The reaction of organic carbonates with amines in the presence of a catalyst is well known and is discussed for example in U.S. Pat. No. 3,763,217 and U.S. Pat. No. 4,268,684. The catalysts used are typically metal salts, and particularly transition metal salts. A preferred catalyst for producing a urethane for decomposition is zinc acetate, as discussed in U.S. Pat. No. 6,034,265. Many other catalysts are disclosed in the prior art as being good catalysts for producing high yields and selectivity, such as Lewis acids, for example antimony trichloride or uranyl nitrate, zinc, tin or cobalt salts.

EP0065026 discloses the use of zinc naphthenate, zinc acetate, zinc propionate, zinc octoate as suitable catalysts.

WO99/047493 discloses the use of zinc catalysts such as zinc chloride, zinc acetate, zinc propionate, zinc octoate, zinc benzoate, zinc p-chlorobenzoate, zinc naphthenate, zinc stearate, zinc itaconate, zinc pivalate, zinc phenolate, zinc acetylacetonate, zinc methoxide, lead catalysts like lead acetate and lead octoate, and tin catalysts like stannous chloride, stannous octoate, and mixtures thereof as suitable catalysts.
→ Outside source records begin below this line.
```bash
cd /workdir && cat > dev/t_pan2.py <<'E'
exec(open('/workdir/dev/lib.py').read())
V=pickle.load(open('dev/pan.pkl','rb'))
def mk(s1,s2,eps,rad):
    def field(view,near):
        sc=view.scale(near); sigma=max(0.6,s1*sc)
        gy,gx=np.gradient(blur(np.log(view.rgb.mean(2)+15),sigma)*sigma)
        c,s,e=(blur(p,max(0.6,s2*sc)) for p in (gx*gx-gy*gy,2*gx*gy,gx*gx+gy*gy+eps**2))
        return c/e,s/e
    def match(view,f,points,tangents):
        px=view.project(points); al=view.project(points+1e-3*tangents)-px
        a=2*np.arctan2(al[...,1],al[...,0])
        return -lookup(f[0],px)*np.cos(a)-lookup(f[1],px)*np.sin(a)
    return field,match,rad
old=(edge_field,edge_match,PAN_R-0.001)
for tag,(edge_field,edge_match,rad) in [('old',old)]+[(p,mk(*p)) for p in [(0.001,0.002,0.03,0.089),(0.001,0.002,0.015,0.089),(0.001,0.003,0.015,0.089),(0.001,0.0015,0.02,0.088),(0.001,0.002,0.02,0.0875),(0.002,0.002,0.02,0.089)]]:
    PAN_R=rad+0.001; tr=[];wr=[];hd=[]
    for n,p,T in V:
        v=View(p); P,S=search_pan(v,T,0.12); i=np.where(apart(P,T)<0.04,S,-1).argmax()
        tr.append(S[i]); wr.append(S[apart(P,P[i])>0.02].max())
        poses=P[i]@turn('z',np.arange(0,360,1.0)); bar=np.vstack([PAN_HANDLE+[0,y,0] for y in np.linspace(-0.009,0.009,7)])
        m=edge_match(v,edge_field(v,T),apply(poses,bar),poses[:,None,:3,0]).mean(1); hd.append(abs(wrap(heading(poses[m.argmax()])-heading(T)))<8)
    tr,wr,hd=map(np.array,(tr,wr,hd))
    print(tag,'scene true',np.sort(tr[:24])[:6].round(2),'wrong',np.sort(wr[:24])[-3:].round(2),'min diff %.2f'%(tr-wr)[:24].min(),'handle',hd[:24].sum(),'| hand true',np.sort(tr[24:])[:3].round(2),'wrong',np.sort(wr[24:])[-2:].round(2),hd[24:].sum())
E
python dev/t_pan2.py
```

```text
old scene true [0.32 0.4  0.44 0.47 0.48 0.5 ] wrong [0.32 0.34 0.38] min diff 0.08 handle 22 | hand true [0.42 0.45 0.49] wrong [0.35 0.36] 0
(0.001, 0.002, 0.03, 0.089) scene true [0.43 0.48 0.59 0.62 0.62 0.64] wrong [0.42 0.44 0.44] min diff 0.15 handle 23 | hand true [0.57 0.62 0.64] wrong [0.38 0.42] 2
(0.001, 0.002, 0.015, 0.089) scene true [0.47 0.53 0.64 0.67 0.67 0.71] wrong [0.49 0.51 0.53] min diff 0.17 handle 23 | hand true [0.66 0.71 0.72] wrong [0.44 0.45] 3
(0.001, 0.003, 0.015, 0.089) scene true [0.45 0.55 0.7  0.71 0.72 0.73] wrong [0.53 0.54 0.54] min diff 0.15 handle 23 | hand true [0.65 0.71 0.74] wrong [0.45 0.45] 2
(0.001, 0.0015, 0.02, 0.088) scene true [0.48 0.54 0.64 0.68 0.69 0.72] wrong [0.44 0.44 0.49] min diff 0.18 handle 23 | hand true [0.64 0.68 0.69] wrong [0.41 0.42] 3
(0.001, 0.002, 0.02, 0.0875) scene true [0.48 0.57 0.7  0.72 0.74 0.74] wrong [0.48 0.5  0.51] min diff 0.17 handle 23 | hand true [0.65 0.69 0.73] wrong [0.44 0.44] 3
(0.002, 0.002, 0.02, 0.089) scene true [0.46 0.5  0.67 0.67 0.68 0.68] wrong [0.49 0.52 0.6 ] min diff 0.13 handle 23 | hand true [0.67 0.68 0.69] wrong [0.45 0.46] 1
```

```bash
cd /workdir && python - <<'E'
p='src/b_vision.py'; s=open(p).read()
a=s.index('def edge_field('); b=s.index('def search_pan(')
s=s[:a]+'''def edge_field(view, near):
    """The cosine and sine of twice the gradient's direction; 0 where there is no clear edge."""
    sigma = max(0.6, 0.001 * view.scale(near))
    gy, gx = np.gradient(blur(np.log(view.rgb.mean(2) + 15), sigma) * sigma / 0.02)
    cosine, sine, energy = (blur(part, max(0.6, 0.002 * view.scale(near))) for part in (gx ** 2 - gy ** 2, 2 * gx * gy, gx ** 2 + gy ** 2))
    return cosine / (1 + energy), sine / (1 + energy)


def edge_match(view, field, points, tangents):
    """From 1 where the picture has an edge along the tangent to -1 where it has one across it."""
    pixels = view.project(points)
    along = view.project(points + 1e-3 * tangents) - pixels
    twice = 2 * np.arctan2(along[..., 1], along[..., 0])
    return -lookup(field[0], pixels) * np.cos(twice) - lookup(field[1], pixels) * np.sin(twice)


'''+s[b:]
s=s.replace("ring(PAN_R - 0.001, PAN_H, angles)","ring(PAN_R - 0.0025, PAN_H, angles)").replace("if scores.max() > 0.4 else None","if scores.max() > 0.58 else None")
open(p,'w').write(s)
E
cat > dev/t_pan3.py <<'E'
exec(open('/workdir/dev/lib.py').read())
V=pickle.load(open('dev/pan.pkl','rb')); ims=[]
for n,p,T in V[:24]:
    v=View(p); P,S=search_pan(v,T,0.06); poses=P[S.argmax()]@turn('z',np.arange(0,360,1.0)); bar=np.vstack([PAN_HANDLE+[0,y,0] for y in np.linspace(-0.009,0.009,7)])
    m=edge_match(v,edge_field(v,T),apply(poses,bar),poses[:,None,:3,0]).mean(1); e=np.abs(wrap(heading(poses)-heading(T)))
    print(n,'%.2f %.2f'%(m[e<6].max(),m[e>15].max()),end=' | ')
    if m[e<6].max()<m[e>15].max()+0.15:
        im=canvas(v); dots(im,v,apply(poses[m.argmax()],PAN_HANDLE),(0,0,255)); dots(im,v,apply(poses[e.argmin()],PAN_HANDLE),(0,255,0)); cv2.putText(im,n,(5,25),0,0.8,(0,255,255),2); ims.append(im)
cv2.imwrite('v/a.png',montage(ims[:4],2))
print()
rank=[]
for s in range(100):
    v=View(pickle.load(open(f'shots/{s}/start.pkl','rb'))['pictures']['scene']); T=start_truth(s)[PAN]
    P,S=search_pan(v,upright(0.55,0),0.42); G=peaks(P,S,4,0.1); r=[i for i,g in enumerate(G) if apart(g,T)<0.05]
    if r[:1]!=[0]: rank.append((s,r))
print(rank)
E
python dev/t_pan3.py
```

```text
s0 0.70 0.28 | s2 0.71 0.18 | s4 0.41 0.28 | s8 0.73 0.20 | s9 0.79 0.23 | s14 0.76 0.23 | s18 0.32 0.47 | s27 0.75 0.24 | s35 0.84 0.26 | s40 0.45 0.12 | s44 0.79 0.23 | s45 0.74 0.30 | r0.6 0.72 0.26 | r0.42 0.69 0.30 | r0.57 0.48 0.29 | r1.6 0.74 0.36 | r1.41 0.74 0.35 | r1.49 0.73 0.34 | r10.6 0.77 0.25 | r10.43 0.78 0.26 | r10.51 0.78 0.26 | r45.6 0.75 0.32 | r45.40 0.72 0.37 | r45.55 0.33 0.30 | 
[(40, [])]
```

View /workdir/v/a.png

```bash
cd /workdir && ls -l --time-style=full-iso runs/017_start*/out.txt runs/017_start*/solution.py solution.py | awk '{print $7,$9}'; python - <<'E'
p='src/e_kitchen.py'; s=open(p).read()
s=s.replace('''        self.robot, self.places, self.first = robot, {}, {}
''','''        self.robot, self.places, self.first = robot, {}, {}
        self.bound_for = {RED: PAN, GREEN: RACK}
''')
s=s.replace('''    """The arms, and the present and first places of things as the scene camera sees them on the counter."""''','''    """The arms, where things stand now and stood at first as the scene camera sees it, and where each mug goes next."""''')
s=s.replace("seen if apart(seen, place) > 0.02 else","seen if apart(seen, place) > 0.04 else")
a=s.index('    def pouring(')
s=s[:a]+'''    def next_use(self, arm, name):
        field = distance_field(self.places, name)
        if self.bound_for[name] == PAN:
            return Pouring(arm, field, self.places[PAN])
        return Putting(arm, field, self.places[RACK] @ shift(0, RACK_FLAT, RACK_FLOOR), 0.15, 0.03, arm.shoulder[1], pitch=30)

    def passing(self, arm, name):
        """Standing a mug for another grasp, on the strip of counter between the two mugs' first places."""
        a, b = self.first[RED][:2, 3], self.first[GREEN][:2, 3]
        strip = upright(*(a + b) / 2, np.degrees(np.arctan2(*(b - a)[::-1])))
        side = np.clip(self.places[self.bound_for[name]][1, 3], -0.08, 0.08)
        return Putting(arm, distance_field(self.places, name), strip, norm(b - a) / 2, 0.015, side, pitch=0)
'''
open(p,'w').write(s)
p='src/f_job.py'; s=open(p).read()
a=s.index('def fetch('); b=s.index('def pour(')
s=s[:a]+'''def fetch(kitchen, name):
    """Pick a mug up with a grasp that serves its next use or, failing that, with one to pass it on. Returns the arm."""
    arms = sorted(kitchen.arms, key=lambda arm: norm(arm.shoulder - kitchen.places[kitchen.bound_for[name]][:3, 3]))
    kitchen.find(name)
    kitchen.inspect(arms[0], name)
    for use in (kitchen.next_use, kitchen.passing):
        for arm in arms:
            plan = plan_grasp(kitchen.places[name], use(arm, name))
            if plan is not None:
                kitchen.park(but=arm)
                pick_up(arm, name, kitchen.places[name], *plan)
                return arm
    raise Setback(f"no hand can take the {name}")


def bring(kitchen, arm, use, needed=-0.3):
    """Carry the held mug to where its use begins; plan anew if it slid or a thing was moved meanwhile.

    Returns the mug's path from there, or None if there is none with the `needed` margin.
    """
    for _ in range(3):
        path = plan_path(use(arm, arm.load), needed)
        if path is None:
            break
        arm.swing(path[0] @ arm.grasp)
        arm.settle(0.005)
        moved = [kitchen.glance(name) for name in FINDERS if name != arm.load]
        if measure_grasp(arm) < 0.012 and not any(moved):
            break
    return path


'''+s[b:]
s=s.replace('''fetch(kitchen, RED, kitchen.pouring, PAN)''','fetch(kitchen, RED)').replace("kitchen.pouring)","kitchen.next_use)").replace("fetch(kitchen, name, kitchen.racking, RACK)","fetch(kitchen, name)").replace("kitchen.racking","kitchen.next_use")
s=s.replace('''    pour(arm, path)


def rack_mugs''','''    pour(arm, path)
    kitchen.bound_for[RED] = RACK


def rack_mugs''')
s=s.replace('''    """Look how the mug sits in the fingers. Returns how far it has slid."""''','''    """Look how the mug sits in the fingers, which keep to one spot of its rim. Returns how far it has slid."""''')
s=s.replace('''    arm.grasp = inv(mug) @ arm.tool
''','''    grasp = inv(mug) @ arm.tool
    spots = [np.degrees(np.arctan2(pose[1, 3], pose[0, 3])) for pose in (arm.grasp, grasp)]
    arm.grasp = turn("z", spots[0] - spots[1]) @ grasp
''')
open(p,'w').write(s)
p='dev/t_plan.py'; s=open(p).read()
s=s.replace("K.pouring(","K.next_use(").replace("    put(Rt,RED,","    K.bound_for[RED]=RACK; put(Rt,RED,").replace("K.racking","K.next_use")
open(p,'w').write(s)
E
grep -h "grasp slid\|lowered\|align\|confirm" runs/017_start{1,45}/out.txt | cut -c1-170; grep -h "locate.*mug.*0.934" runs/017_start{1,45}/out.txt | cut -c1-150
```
Zinc or copper carbonate hydroxides are disclosed as possible catalysts in U.S. Pat. No. 5,688,988.

The prior art references typically relate to the use of a tank reactor into which the reactants and catalyst are added. Where the catalyst is heterogeneous, it can be removed by filtration and reused. However, inevitably a proportion of catalyst will be lost by filtration.

Even though batch reactors can be used in a semi-continuous or continuous manner, they require the catalyst to be added along with the reactants and then filtered out and recycled, which requires significant time and cost. It would be preferable if the reaction could be undertaken in a manner which did not involve recycling of the catalyst by filtration.

The results of a number of tests carried out by the applicant on various carbamation catalysts indicate that the catalysts are not suitable for use in a continuous fixed bed process as they leach out of the fixed bed, even though they would typically be expected to be insoluble.

Accordingly, in a first aspect of the present invention, there is provided a continuous process for the production of an aromatic urethane from the reaction of an aromatic amine and an organic carbonate comprising the steps of:

• • passing the aromatic amine and the organic carbonate through a fixed bed reactor containing a zinc carbonate catalyst to produce the aromatic urethane; and collecting the aromatic urethane.

The process according to the present invention advantageously provides a continuous process in which the catalyst does not need to be filtered out from the reaction product. A continuous process is one in which the reactants flow into the reactor and product out of the reactor throughout the whole of the reaction.

It is preferred that the reaction temperature in the reactor is from 140 to 210° C. It is further preferred that the molar ratio of the organic carbonate and aromatic amine is from 25:1 to 3:1.

The present invention is suitable for use with any organic carbonate and aromatic amine. However, reactants which are of particular importance are dimethylcarbonate and aniline.

In a preferred embodiment, the reactor bed additionally comprises non-catalytic particles such as alumina, silica, silica-alumina, activated carbon, titania, zirconia, and diatomaceous earth.

The term zinc carbonate as used herein is intended to cover any zinc carbonate containing compound of the formula Zn_a(CO₃)_b(OH)_c(H₂O)_d wherein a is from 1 to 4, b and c are from 1 to 7 and d is from 0 to 6.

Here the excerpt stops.